Men kan dus drie gordels onderscheiden 1) een basale gordel, welks plantengroei vrij wel gelijk is aan dien van de vochtige gedeelten van de vlakte; 2) een montane gordel, welks vegetatie meer dan die van de vlakte aangepast is aan vocht en lagere temperatuur en 3) een alpine gordel, waarvan de plantengroei niet met dien van de vlakte vergelijkbaar is. Terwijl men dus planten van de vlakte in bepaalde gevallen nog wel kan overplanten in den basalen of montanen gordel, is zulks in het algemeen niet mogelijk voor den alpinen gordel, en evenmin kunnen alpine planten in de vlakte groeien, zonder hun alpien karakter te verliezen. Natuurlijk zijn de grenzen tusschen de gordels niet scherp te trekken, en bovendien liggen ze niet voor alle gebergten op dezelfde hoogte. Het duidelijkst zijn ze te zien bij gebergten in de tropen; zeer onduidelijk zijn ze vaak in arctische en antarctische berglanden. De eerste plantengeographen (b.v. Alexander von Humboldt) meenden, dat het alleen de temperatuurdaling was, die den plantengroei, naarmate deze hooger boven zee groeit, in samenstelling en uiterlijk deed veranderen. Ze gingen zelfs zóóver, de plantengroei van een bergland geheel te vergelijken met dien van een aardhalfrond, en dus volkomen analogie vast te stellen tusschen de arctische flora en de alpine, de flora der gematigde streken en de montane enz. Von Humboldt deelde het aequatoriale gebied van de Andes van 0-4800 M. boven zee in 9 gordels in, die hij gelijkstelde met 9 circumpolaire gebieden tusschen evenaar en pool. Later is gebleken, dat deze vergelijking geheel mank gaat, en dat de gebergteflora niet alleen den invoed ondervindt van factoren, die op een aardhalfrond geen rol spelen, maar ook afhankelijk is van invloeden, die in vroegere perioden der aardgeschiedenis werkten.

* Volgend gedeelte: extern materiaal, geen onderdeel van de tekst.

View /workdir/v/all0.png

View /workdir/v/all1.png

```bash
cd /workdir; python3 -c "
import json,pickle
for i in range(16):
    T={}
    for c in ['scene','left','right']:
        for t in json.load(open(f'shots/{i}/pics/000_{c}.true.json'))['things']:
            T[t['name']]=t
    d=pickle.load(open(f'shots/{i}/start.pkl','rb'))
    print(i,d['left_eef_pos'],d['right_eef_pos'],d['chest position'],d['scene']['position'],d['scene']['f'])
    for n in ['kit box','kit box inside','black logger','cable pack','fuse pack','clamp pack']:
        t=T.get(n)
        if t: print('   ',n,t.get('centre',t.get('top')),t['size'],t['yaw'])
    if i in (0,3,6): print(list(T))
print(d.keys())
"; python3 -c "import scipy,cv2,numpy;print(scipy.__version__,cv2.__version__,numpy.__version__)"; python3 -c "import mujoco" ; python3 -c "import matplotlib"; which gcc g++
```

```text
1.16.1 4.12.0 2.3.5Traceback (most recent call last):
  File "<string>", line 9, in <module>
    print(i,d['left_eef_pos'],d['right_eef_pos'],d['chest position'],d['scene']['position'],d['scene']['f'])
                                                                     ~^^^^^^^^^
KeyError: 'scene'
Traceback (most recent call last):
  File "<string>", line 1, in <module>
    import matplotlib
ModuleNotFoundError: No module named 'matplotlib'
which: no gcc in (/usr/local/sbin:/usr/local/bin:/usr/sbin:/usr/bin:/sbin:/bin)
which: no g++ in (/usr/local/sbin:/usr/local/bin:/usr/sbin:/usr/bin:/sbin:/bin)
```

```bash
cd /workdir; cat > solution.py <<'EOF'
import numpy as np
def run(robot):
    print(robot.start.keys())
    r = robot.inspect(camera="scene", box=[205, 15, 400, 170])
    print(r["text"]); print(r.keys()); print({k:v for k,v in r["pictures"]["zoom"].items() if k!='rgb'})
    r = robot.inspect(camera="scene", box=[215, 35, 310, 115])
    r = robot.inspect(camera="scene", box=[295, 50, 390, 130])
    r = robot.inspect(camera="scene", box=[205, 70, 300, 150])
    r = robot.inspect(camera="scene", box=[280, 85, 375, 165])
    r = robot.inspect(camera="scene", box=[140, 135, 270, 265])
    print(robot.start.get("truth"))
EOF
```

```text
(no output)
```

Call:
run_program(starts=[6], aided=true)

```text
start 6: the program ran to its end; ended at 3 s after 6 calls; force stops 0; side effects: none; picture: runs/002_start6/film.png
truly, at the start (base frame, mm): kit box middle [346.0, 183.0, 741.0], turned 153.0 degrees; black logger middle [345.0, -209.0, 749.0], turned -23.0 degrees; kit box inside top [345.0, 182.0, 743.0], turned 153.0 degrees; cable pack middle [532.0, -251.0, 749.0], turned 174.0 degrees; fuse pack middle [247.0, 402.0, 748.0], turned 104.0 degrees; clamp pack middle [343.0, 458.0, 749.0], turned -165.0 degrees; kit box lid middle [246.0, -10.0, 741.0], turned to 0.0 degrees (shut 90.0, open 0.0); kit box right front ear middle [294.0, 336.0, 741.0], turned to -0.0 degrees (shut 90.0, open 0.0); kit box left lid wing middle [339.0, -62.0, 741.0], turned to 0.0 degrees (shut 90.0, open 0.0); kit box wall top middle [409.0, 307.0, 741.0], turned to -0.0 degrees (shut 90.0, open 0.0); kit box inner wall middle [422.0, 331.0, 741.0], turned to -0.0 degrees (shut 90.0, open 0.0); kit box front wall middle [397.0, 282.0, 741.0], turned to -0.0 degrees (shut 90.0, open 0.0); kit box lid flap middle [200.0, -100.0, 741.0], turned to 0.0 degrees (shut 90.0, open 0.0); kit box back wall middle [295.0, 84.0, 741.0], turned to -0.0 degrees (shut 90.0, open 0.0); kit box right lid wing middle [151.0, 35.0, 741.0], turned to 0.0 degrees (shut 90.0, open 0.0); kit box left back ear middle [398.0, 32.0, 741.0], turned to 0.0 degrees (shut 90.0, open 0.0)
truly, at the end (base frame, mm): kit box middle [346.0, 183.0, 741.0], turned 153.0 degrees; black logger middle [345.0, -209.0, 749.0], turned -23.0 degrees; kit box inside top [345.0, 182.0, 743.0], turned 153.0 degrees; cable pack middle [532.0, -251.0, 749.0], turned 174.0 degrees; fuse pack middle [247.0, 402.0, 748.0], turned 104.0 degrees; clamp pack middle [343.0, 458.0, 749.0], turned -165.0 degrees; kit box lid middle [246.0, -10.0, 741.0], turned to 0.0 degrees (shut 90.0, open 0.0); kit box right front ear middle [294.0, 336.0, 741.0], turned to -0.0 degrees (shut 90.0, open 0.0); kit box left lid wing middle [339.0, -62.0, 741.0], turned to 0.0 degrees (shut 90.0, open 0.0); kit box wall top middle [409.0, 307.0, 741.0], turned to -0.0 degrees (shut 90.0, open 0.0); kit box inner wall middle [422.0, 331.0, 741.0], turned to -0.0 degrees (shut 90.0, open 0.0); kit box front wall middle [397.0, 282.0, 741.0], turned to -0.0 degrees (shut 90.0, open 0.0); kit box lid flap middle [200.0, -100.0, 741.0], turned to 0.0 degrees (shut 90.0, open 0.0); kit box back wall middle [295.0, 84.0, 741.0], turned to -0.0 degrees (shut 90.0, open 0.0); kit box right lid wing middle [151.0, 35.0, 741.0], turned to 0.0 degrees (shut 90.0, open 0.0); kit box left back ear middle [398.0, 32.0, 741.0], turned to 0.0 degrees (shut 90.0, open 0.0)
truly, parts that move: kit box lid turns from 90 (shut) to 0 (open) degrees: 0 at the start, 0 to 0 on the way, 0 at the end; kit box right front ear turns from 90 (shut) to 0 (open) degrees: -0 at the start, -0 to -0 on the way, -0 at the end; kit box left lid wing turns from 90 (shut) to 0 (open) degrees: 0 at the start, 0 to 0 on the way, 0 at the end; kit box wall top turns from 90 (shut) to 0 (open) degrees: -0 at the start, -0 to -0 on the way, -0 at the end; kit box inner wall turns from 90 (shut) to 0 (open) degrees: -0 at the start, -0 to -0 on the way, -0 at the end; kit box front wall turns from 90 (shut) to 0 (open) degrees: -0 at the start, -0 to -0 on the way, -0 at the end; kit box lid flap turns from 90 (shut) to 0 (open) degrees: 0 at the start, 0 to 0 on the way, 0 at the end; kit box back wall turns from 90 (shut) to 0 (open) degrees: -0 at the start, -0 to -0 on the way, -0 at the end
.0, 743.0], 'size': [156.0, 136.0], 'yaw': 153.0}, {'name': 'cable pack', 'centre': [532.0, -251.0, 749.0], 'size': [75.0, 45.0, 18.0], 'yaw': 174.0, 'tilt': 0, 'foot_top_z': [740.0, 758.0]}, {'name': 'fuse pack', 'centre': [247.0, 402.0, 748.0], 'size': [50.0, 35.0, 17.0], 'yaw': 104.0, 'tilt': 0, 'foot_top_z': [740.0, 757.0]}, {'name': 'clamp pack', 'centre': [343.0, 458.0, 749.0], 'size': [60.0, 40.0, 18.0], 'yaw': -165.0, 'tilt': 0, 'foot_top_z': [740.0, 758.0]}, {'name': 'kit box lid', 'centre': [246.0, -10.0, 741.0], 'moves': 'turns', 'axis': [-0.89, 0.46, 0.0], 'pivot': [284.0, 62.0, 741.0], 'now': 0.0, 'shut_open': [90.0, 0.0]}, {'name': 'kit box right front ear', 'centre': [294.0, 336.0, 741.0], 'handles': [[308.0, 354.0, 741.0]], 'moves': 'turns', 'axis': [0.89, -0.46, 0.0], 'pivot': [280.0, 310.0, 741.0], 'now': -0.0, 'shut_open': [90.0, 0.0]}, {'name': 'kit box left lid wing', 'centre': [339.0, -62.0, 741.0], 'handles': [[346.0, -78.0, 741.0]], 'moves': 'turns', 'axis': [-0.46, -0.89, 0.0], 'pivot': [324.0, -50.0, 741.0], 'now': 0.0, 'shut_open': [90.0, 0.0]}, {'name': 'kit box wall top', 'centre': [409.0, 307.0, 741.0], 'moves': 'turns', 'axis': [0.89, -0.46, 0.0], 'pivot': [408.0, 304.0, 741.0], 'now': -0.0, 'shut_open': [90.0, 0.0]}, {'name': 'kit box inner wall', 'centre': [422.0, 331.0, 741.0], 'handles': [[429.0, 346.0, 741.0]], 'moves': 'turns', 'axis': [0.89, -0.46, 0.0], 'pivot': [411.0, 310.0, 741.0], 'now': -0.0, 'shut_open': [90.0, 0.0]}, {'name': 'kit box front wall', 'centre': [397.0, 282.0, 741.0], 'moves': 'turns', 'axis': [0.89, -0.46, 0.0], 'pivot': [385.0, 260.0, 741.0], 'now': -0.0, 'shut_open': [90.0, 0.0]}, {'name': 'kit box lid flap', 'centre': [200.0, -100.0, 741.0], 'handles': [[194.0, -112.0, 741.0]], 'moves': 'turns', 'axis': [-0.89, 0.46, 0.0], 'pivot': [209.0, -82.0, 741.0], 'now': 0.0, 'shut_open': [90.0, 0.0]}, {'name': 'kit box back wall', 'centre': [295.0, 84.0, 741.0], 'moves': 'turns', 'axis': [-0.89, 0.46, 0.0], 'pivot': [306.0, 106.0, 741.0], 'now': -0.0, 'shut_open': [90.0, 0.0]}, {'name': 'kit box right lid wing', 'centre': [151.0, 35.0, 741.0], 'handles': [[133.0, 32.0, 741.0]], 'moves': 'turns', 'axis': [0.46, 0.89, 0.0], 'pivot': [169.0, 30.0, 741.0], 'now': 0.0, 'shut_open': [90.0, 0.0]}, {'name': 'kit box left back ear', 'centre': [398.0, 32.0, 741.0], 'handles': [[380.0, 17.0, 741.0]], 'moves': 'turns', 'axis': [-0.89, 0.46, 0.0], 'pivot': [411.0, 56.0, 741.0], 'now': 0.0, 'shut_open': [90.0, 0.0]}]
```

De verandering van het klimaat bij den overgang van het laagland naar de hoogte is in het begin bevorderlijk voor den boomgroei wegens de toenemende hoeveelheid regen. Men vindt dus vaak in den basalen en montanengordel bosschen. In het benedendeel van den alpinen gordel, waar minder regen valt, doch deze gelijkmatiger verdeeld is, is het klimaat bijzonder geschikt voor het ontstaan van grasland. Nog hooger heerscht een steppen- of zelfs een woestijnklimaat, doch op de gebergten van de gematigde en koude streken neemt dit laatste een vorm aan, die de eeuwige sneeuw doet ontstaan, zoodat plantengroei geheel of nagenoeg geheel ontbreekt.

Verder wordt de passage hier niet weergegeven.